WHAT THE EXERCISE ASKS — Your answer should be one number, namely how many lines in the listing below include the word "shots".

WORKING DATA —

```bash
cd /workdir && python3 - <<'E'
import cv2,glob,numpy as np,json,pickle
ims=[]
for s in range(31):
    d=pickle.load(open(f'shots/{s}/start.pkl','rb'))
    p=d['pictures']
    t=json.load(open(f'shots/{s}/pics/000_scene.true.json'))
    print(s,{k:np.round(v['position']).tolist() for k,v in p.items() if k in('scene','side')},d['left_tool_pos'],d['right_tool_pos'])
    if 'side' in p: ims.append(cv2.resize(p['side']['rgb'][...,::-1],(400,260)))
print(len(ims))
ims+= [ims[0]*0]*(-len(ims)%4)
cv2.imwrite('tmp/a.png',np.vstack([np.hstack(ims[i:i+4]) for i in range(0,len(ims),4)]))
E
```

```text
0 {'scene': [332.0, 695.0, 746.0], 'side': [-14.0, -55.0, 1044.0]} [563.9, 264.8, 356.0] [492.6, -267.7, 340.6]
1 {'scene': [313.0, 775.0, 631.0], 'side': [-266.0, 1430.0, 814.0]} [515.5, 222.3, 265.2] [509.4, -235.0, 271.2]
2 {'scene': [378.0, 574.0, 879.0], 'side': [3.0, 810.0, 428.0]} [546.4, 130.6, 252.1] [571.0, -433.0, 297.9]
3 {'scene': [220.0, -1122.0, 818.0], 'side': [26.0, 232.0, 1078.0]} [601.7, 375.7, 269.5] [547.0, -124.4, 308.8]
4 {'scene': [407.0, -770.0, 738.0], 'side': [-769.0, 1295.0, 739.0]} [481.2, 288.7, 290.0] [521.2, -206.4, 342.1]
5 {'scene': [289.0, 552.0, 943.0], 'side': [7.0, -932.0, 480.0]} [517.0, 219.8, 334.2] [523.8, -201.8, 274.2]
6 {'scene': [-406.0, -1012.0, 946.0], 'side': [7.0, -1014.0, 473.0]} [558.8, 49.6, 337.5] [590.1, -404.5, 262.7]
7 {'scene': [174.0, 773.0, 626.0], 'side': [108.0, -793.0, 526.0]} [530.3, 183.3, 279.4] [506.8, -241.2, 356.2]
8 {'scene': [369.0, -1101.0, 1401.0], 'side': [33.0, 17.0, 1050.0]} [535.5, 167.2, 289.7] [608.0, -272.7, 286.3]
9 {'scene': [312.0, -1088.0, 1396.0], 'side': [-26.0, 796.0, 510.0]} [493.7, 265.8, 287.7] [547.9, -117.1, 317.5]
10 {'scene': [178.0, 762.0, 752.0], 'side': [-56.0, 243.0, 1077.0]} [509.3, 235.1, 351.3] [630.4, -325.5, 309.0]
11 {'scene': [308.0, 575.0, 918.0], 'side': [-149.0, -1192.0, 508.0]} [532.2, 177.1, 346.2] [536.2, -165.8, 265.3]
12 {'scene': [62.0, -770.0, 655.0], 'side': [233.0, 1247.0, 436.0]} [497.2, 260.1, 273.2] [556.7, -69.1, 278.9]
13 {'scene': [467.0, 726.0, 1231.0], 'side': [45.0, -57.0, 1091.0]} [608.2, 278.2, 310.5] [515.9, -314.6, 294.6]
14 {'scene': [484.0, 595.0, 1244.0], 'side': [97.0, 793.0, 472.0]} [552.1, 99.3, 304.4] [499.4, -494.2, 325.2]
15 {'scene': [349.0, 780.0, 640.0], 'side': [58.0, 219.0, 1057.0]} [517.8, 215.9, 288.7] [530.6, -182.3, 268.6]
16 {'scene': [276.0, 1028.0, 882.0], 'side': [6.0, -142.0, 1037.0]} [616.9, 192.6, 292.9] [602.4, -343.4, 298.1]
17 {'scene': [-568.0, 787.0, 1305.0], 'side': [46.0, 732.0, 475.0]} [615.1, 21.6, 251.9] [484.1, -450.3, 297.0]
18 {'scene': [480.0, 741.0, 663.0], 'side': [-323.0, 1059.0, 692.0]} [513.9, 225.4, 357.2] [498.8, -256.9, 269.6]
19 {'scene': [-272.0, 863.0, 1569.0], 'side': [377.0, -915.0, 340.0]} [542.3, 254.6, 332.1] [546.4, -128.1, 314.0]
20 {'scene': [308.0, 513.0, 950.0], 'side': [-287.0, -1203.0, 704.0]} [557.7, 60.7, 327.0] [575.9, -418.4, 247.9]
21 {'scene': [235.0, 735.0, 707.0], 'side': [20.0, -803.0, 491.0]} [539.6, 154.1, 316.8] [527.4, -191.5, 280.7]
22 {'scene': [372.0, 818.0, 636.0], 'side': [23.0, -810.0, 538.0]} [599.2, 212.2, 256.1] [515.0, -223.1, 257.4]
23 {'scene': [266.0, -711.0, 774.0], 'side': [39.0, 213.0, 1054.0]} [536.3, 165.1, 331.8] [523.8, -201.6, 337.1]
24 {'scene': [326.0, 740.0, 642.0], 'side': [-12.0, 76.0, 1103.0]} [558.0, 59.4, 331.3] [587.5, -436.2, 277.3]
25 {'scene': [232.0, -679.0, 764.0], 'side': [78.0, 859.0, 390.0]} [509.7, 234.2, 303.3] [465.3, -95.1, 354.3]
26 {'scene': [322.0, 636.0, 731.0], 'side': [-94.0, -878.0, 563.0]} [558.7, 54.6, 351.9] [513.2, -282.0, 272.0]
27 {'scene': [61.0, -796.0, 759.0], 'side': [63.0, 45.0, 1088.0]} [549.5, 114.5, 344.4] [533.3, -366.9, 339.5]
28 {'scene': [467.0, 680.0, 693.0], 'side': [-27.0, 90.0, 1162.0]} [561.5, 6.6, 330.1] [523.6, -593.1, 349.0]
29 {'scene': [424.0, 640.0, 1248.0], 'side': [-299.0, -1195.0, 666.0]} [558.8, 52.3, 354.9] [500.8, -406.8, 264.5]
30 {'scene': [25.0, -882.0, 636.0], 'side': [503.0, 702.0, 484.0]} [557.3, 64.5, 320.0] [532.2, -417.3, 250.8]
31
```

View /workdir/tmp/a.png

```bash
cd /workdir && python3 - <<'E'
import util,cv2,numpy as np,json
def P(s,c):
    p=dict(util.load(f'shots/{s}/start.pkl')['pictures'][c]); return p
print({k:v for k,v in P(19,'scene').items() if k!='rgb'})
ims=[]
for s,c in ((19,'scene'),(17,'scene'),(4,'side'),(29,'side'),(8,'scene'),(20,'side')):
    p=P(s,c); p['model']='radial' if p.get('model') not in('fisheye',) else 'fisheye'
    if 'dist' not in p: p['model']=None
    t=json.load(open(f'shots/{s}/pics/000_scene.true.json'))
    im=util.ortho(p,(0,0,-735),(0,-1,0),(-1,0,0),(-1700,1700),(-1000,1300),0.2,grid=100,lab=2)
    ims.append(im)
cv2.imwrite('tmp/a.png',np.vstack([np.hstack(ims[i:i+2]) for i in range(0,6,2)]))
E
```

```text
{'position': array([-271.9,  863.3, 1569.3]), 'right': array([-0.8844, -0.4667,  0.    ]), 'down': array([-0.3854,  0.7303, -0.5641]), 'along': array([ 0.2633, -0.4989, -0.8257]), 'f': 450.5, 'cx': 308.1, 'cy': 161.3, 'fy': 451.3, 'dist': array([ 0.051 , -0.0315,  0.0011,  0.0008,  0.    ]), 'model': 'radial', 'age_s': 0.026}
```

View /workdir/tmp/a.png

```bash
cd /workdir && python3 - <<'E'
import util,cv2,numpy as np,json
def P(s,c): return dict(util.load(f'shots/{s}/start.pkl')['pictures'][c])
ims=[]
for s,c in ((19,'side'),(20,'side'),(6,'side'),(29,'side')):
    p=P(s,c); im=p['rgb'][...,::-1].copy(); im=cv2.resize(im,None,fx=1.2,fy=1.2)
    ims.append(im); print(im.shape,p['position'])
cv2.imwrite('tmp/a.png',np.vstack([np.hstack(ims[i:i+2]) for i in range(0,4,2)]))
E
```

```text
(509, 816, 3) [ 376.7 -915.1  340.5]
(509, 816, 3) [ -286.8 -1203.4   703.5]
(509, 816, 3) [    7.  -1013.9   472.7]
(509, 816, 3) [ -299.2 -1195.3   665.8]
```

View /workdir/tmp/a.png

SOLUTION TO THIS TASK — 5